Dans un monde dominé par l’intelligence artificielle, les cadres doivent affûter leurs armes, en l’occurrence élargir leur panel de compétences, pour rester à la page.
1. La pensée critique
C’est l’une des « compétences du futur » identifiées par l’étude du « World Economic Forum ». « À l’heure où de plus en plus de tâches sont confiées aux intelligences artificielles, faire preuve de recul vis-à-vis d’elles est clé », confirme Carolina Gracia Moreno, spécialiste du sujet au sein de l’organisme de formation Cegos. La pensée critique, c’est la capacité à analyser des informations de manière raisonnée. Elle suppose d’évaluer les sources d’information et les résultats de recherche proposés par les IA. Bien affûtée, cette pensée critique évite de faire aveuglément confiance aux technologies.
2. L'éthique
Intégrer des pratiques éthiques dans la gestion des projets IA devient capital. Ces prochains mois, les cadres auront tout intérêt à comprendre les principes fondamentaux de l’éthique, notamment ceux relatifs à la transparence de l’information, la protection de la vie privée et celle des données personnelles, au cadre juridique du RGPD… « Aujourd’hui, les cadres ont tendance à tout partager à ChatGPT, sans connaître les risques que ça suppose en matière de partage de données sensibles. Demain, ils devront utiliser l’IA de manière plus responsable », illustre Carolina Gracia Moreno.

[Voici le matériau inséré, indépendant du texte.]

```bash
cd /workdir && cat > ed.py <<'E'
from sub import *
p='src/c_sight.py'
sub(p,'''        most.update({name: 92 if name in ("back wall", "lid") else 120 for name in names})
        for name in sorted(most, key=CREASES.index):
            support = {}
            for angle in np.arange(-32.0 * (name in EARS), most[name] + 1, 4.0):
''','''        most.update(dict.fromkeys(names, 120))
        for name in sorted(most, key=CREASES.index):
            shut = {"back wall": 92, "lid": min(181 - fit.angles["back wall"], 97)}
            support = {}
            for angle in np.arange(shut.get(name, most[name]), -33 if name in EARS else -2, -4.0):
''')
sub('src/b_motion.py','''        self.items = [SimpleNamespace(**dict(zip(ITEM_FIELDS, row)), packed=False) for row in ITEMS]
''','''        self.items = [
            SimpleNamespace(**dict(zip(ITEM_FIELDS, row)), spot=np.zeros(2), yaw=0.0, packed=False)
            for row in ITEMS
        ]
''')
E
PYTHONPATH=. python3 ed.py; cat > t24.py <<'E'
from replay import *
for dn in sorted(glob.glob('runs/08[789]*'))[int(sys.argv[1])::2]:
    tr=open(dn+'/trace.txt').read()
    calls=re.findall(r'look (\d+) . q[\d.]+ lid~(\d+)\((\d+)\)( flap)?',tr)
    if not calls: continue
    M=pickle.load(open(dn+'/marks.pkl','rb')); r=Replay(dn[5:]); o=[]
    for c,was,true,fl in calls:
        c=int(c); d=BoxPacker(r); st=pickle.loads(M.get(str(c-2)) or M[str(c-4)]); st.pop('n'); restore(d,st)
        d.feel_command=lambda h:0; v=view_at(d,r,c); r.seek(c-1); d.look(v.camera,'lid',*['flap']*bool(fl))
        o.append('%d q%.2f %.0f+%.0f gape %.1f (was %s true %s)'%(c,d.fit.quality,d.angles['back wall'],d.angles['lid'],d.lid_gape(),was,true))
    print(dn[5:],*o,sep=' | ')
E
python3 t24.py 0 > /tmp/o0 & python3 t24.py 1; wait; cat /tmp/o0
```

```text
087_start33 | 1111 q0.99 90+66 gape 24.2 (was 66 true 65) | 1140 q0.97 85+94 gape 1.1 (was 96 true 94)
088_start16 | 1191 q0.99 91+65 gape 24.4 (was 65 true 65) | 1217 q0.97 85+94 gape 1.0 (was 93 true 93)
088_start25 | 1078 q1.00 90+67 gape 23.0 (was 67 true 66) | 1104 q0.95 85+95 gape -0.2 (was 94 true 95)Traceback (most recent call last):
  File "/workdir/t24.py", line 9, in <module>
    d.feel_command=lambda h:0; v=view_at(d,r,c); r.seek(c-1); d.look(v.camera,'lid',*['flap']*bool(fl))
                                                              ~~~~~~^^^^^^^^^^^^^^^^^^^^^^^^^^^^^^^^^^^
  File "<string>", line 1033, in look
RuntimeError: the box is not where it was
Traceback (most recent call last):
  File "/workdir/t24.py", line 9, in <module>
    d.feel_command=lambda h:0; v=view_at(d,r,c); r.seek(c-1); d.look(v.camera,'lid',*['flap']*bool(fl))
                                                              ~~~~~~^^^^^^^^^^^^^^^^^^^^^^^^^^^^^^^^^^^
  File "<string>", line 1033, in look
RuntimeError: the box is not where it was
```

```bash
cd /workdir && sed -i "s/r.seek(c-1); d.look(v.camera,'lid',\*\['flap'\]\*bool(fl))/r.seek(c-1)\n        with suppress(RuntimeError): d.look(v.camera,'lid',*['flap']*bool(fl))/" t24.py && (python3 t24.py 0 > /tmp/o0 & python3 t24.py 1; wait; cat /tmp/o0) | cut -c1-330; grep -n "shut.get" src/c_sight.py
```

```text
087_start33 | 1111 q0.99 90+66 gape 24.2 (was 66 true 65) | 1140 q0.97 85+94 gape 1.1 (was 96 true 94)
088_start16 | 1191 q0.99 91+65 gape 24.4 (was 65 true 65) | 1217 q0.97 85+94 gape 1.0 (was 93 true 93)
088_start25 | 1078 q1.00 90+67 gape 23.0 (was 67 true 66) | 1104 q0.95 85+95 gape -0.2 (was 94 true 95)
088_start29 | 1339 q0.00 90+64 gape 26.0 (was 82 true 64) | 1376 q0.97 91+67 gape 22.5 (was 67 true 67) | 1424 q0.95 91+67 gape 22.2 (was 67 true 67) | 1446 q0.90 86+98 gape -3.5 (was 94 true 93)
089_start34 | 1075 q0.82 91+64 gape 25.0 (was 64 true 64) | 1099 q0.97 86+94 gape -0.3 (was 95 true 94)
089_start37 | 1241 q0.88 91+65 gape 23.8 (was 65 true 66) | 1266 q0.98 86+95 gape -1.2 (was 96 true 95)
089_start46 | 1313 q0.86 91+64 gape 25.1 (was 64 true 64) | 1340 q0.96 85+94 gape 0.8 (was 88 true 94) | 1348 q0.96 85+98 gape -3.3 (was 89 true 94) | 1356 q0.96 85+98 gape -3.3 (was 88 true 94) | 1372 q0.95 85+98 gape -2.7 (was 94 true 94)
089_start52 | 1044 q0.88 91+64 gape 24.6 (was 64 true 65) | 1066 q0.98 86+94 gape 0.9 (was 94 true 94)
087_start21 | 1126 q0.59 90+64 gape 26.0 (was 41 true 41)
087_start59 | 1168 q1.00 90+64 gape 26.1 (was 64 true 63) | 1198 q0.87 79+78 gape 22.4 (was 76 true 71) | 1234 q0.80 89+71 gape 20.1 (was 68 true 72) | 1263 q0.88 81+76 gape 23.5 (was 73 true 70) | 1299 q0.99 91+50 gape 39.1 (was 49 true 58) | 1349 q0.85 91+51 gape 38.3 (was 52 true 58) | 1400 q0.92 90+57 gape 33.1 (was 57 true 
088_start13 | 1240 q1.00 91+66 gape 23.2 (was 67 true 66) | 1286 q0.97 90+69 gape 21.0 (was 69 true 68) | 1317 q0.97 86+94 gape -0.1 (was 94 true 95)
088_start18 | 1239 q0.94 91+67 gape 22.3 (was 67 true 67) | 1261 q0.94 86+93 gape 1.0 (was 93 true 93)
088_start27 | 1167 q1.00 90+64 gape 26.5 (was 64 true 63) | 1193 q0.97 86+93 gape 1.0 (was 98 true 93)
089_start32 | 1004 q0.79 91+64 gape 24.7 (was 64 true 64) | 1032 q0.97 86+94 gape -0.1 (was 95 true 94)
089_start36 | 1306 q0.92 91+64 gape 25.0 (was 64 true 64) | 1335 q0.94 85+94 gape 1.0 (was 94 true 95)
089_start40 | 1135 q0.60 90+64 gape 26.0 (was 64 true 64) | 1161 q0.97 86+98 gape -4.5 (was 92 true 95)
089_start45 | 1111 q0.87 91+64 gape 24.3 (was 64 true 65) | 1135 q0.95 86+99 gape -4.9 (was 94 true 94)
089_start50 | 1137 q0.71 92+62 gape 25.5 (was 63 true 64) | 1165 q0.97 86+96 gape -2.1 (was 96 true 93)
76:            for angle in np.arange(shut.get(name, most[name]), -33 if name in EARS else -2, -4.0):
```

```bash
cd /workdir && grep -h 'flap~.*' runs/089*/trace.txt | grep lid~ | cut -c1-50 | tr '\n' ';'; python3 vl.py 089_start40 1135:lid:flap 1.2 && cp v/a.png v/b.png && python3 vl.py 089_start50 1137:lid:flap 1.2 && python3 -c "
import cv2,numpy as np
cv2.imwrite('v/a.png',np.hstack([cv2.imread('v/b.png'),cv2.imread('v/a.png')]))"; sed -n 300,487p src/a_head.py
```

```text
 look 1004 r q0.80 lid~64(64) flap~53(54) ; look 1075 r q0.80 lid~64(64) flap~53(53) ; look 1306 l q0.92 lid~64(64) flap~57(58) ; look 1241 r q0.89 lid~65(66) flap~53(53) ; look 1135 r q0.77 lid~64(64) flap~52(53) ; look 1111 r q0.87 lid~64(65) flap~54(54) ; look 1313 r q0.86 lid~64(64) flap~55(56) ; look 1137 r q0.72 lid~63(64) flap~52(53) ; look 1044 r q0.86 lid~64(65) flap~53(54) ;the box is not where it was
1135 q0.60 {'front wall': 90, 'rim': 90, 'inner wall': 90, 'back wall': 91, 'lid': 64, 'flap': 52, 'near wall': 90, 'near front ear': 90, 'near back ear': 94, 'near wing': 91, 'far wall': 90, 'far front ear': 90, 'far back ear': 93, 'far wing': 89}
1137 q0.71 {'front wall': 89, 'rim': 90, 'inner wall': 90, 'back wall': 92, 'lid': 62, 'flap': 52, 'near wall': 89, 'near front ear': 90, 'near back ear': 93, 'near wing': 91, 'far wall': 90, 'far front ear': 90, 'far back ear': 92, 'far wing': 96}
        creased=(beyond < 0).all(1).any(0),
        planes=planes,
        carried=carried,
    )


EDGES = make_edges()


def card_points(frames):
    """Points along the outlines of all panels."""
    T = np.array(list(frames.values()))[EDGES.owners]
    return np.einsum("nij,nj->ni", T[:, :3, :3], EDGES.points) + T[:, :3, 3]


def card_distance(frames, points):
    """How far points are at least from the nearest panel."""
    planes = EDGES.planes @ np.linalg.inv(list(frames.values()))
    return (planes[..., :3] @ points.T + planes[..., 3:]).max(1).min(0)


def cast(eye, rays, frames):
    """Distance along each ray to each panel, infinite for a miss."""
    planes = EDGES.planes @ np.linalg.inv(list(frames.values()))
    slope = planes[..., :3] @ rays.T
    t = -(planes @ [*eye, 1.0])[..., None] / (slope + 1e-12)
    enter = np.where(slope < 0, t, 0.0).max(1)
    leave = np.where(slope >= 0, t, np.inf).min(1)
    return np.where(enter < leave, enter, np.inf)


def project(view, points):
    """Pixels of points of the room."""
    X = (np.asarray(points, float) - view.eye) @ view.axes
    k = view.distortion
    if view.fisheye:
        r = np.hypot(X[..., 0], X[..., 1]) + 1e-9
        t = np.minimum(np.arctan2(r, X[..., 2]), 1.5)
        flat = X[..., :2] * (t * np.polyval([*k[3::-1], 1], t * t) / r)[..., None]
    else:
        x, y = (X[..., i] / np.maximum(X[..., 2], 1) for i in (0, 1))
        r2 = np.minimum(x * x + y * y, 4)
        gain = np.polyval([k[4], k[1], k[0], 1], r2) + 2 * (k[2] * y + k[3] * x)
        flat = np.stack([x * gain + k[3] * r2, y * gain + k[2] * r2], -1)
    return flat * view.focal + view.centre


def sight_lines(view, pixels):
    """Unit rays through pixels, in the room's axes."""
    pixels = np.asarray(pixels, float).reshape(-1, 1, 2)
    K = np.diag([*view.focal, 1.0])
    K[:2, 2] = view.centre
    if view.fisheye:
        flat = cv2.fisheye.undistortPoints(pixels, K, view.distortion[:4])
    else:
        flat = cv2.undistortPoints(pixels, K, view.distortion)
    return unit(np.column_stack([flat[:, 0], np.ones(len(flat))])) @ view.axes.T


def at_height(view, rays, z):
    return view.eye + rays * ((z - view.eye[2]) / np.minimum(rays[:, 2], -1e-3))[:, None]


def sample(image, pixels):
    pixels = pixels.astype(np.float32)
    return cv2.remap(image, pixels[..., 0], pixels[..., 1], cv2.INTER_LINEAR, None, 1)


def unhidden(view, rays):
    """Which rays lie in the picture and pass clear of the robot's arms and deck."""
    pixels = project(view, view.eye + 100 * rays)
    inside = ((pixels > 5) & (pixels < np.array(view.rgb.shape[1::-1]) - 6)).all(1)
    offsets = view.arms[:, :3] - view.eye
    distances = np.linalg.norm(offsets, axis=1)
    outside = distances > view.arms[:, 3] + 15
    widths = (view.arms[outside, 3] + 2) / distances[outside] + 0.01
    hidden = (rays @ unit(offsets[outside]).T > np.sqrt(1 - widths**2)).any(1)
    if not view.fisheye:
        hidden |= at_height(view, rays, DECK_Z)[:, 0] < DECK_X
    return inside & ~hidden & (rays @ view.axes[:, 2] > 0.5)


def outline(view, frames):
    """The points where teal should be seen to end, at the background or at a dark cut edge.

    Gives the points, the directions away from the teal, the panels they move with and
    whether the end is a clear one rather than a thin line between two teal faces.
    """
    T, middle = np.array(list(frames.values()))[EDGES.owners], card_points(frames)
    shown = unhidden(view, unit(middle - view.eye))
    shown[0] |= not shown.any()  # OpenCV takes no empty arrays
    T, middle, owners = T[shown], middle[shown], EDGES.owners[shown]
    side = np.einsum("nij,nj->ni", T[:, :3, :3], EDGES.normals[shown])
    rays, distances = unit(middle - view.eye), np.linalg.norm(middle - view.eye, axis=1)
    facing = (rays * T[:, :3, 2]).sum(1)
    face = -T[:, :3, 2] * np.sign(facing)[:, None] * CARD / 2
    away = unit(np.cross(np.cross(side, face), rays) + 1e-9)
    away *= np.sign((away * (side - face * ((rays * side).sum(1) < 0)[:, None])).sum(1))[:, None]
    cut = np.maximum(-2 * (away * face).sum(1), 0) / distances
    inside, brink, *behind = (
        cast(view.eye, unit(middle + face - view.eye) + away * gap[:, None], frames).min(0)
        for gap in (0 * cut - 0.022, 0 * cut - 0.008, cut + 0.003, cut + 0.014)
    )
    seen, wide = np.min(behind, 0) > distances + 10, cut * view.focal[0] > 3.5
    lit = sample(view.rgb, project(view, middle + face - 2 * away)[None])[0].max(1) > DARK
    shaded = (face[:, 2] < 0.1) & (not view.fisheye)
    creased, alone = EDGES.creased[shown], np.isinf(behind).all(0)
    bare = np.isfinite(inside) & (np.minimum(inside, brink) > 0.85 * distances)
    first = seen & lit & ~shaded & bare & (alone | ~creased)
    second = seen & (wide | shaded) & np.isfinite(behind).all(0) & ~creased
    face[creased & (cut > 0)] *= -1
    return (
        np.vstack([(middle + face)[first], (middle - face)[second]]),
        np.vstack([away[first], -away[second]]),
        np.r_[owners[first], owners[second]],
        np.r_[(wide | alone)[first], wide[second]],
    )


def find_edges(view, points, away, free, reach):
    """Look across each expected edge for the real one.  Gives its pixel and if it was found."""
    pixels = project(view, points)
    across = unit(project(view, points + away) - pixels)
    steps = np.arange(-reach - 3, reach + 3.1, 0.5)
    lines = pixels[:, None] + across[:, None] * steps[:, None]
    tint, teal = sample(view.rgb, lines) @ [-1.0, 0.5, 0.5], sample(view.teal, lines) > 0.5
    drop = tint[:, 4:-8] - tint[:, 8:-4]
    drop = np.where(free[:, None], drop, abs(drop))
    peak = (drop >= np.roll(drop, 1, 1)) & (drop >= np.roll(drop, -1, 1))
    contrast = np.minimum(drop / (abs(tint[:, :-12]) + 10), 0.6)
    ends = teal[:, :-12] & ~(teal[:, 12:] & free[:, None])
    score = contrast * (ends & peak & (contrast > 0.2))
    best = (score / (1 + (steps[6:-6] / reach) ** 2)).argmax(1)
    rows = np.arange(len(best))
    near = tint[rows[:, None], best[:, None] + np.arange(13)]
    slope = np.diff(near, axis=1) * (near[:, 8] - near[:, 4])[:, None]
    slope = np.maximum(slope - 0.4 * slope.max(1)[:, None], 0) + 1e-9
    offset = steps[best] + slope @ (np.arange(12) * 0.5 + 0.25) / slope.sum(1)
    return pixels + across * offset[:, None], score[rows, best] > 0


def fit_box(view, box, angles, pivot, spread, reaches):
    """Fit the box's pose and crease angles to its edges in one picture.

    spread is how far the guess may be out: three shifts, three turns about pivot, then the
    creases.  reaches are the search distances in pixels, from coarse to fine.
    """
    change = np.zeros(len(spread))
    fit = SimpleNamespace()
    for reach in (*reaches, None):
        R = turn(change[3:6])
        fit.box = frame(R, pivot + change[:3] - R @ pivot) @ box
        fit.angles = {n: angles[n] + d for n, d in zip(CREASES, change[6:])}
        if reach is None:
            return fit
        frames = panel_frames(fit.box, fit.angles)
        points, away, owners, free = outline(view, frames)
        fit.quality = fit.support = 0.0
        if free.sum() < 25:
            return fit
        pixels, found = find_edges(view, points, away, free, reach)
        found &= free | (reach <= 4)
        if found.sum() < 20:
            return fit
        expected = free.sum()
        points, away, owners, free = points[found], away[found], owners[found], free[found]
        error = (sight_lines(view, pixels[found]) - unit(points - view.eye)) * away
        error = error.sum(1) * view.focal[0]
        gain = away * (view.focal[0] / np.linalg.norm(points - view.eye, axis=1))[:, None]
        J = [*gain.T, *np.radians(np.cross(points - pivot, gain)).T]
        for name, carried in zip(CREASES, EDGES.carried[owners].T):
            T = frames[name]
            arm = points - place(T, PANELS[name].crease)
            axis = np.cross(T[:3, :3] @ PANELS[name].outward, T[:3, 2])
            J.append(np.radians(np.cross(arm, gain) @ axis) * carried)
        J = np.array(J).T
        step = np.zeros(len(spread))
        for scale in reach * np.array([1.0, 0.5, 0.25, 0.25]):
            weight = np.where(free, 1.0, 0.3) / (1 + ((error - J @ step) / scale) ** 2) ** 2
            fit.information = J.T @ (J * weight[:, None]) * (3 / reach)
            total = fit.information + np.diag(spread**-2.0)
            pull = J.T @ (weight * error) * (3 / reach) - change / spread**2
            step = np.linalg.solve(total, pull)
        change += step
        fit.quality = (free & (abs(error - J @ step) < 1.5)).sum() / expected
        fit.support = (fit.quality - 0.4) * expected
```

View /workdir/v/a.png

3. L'agilité d'apprentissage
On l’a vu avec les outils d’IA générative comme ChatGPT : ils évoluent à grande vitesse. À peine assimilée, une pratique peut s’avérer obsolète quelques semaines plus tard. Dans ce contexte, les cadres qui auront les faveurs des entreprises seront ceux qui sauront apprendre, tout le temps, c’est-à-dire de manière continue. L’agilité dont ils devront faire preuve ne concerne pas uniquement l’apprentissage de nouveaux outils, mais également la capacité à s’adapter aux changements que les IA induisent dans les méthodes de travail, la collaboration, la gestion de projet…
4. La collaboration
On dit souvent de l’IA qu’elle « augmente » la collaboration entre les équipes, dans le sens où elle la rend plus efficace. Pour y parvenir, les cadres managers doivent par exemple favoriser le partage des connaissances en matière d’IA. « Ils peuvent capitaliser sur les cas d’usage de leurs collaborateurs, documenter leurs propres expériences sur le sujet, partager leurs prompts… », illustre l’experte de Cegos. Bref, construire collectivement une expertise, à l’échelle de l’équipe. L’objectif ? Que l’ensemble des expérimentations en matière d’IA serve la productivité de l’équipe.
5. L'expertise
L’IA n’est pas infaillible. Une étude menée par des chercheurs du MIT indique par exemple qu’elle est susceptible de se tromper (on parle alors « d’hallucinations ») de mentir et même de tricher. La généralisation des IA dans le monde de l’entreprise est ainsi une excellente opportunité, pour les cadres, d’asseoir davantage leur expertise. « Lorsqu’on utilise ChatGPT, on ignore sur quel contenu se basent les résultats. Il faut donc être en mesure d’avoir suffisamment d’expertise pour savoir si l’IA est dans le vrai ou non », estime Carolina Gracia Moreno.